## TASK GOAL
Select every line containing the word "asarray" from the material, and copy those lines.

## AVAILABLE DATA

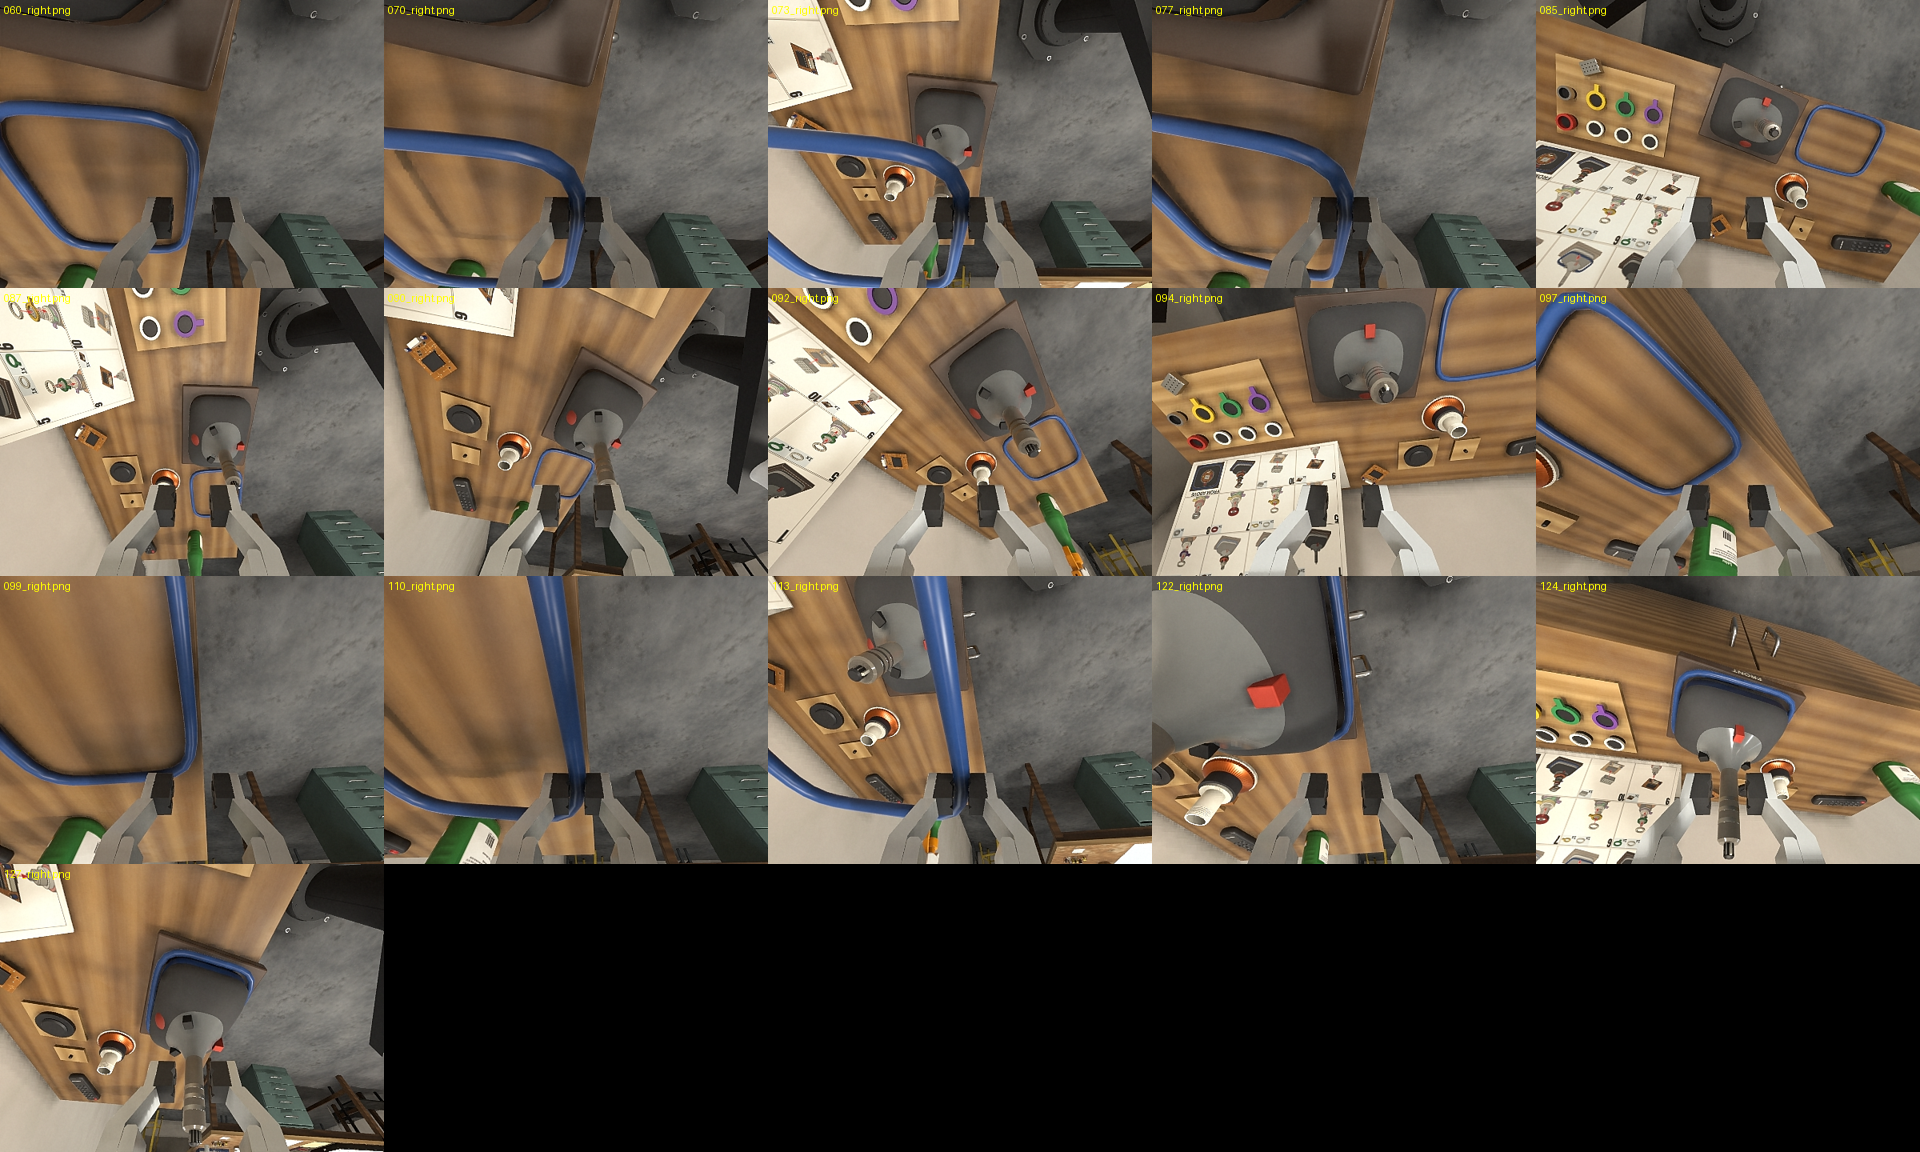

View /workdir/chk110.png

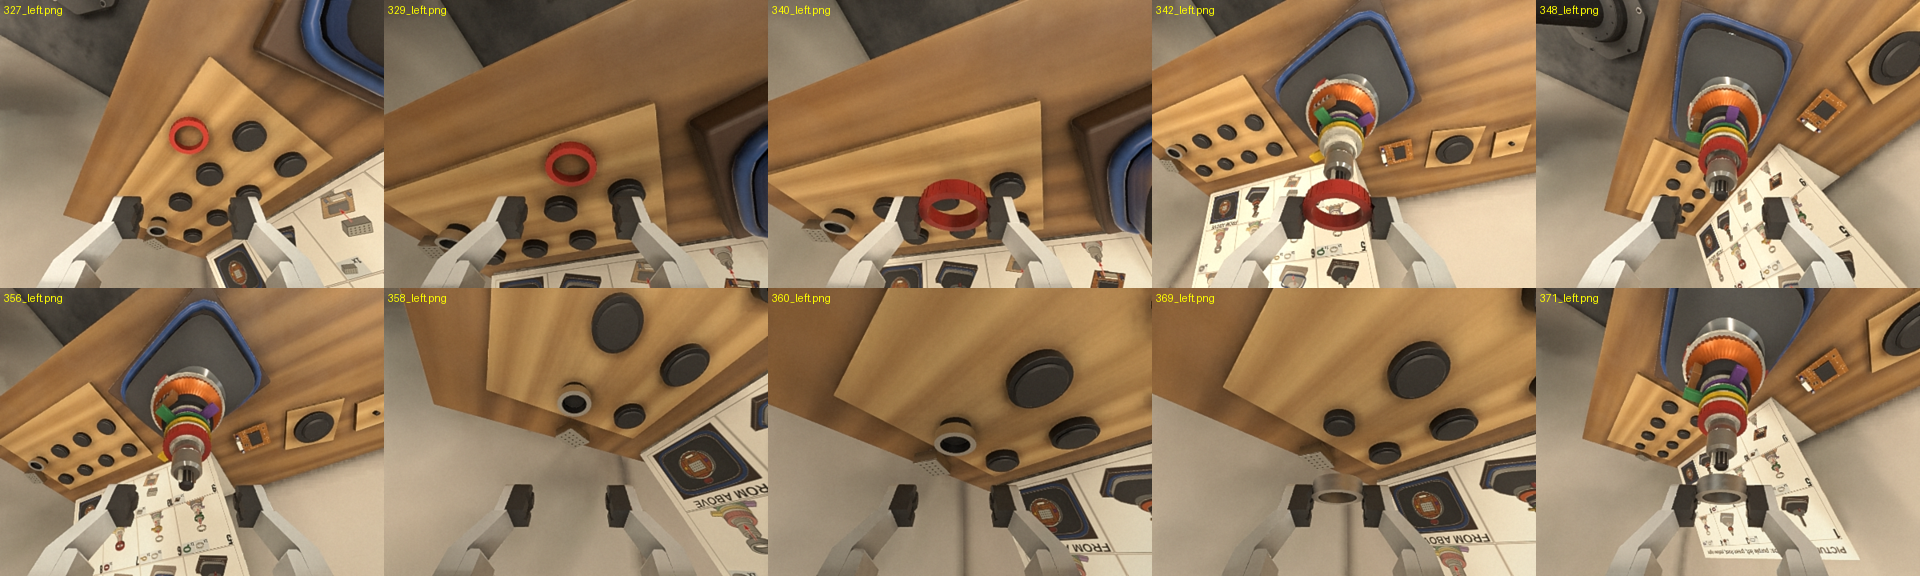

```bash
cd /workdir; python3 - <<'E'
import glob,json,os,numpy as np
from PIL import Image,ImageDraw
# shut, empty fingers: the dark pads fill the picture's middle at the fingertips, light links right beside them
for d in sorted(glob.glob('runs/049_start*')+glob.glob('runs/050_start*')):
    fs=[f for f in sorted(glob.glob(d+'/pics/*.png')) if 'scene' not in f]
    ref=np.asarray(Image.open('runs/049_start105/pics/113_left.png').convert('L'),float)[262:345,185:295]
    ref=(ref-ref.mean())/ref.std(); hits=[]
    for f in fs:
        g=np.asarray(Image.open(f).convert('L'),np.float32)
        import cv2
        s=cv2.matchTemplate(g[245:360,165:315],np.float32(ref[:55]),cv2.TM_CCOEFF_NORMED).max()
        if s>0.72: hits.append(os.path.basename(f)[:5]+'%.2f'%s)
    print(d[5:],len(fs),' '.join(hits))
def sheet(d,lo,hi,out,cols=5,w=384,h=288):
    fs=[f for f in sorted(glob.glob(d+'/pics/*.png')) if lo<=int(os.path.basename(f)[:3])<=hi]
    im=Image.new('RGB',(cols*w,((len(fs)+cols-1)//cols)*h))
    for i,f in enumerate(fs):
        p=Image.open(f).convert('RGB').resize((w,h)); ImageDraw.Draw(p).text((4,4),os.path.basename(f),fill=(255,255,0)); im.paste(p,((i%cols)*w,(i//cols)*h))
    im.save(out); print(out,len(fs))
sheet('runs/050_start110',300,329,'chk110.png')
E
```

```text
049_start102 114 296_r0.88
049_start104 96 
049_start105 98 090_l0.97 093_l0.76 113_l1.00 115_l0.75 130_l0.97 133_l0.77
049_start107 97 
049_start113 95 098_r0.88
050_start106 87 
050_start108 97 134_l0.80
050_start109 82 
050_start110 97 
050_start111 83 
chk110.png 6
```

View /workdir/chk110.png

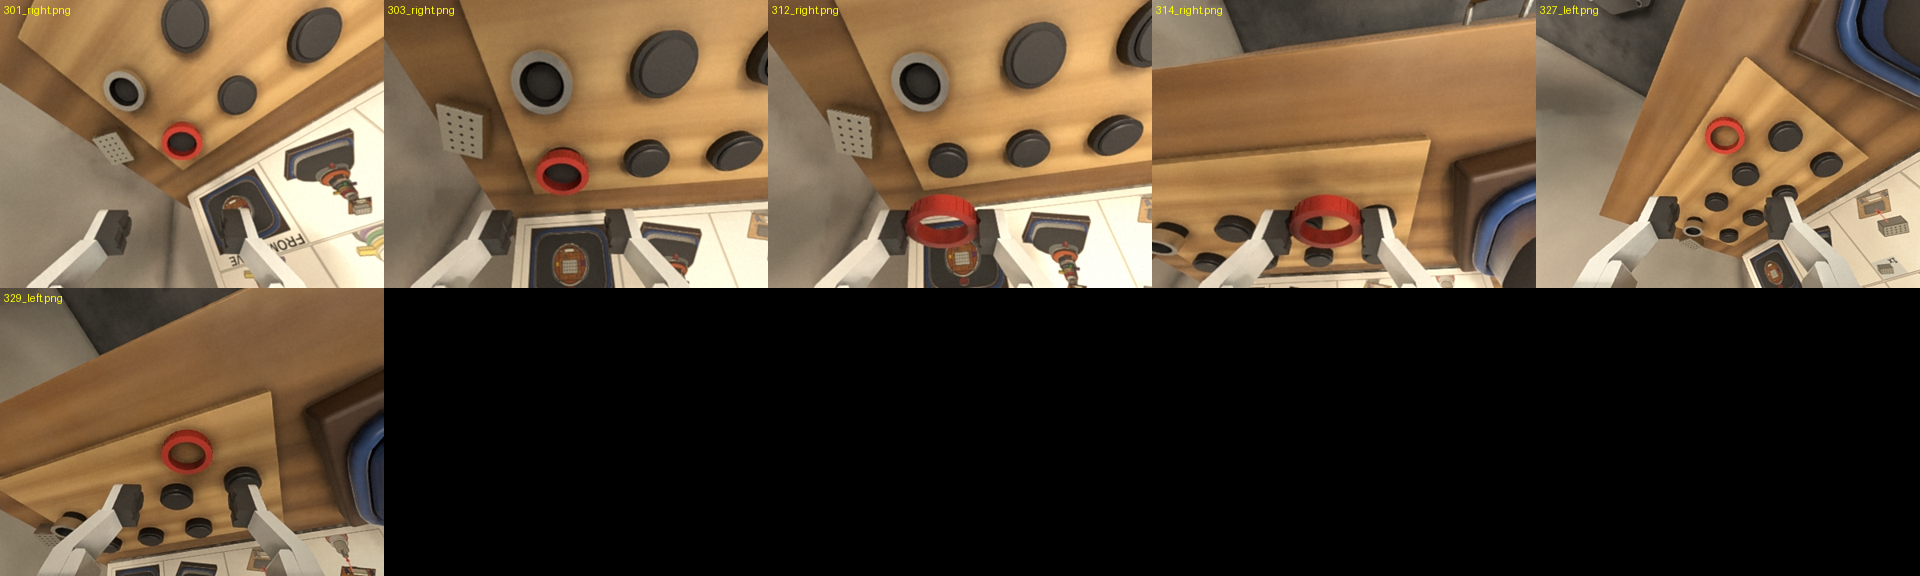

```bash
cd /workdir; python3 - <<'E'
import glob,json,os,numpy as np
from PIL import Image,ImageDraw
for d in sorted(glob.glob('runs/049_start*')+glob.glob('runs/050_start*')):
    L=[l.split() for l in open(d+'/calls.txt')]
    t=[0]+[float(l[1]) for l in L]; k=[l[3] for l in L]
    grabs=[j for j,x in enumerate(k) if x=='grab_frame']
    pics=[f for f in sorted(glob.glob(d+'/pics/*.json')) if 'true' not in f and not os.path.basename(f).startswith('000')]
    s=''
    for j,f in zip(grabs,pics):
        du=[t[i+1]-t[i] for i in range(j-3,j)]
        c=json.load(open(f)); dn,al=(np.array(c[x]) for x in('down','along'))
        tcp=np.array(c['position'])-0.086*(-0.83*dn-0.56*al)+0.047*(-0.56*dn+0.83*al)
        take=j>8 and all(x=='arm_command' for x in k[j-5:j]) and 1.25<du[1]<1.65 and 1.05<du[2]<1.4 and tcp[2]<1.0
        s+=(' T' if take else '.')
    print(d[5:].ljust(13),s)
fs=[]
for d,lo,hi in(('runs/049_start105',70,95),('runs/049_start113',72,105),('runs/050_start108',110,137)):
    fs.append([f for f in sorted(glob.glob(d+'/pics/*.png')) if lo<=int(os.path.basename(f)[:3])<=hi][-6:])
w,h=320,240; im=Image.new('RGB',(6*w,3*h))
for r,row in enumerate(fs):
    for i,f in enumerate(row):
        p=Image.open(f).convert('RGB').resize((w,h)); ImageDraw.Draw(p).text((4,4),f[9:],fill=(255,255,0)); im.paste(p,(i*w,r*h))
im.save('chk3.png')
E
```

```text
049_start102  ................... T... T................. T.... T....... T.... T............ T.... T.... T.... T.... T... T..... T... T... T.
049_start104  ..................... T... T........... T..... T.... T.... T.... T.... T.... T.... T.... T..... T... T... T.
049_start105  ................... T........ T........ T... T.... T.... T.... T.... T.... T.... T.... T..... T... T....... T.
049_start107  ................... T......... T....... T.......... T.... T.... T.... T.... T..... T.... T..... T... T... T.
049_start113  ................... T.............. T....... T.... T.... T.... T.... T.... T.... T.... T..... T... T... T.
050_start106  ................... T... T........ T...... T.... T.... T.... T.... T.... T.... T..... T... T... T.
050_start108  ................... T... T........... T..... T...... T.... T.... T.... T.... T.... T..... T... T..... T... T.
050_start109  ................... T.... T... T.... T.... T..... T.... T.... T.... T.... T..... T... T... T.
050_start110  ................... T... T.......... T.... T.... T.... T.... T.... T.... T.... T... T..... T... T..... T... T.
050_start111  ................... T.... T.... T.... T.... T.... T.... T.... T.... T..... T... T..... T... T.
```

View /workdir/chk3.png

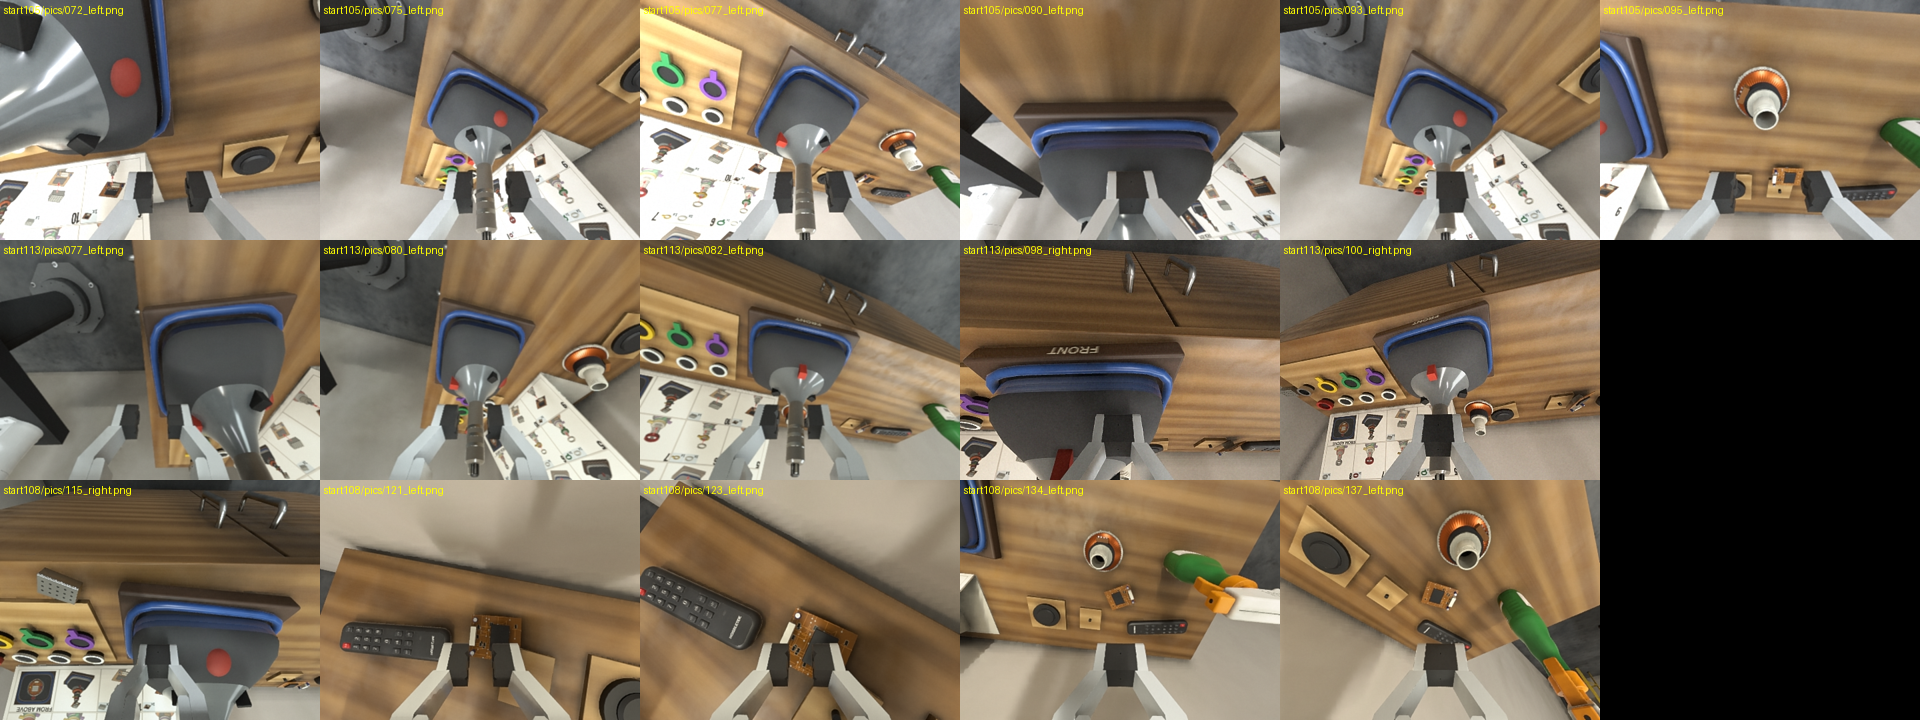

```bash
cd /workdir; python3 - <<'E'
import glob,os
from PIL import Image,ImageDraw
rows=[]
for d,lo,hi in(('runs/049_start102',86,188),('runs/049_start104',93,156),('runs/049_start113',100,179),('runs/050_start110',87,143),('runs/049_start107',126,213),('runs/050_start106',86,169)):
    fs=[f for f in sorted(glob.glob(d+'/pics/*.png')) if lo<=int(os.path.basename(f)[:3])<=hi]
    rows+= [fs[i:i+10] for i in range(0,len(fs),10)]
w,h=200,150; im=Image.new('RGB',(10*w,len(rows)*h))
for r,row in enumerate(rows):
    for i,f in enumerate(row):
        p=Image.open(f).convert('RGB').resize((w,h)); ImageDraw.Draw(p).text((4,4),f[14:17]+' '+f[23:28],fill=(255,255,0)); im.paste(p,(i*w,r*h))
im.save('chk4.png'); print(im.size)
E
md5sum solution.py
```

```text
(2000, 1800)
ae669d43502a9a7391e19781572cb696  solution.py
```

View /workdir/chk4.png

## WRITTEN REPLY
    ref=np.asarray(Image.open('runs/049_start105/pics/113_left.png').convert('L'),float)[262:345,185:295]
        g=np.asarray(Image.open(f).convert('L'),np.float32)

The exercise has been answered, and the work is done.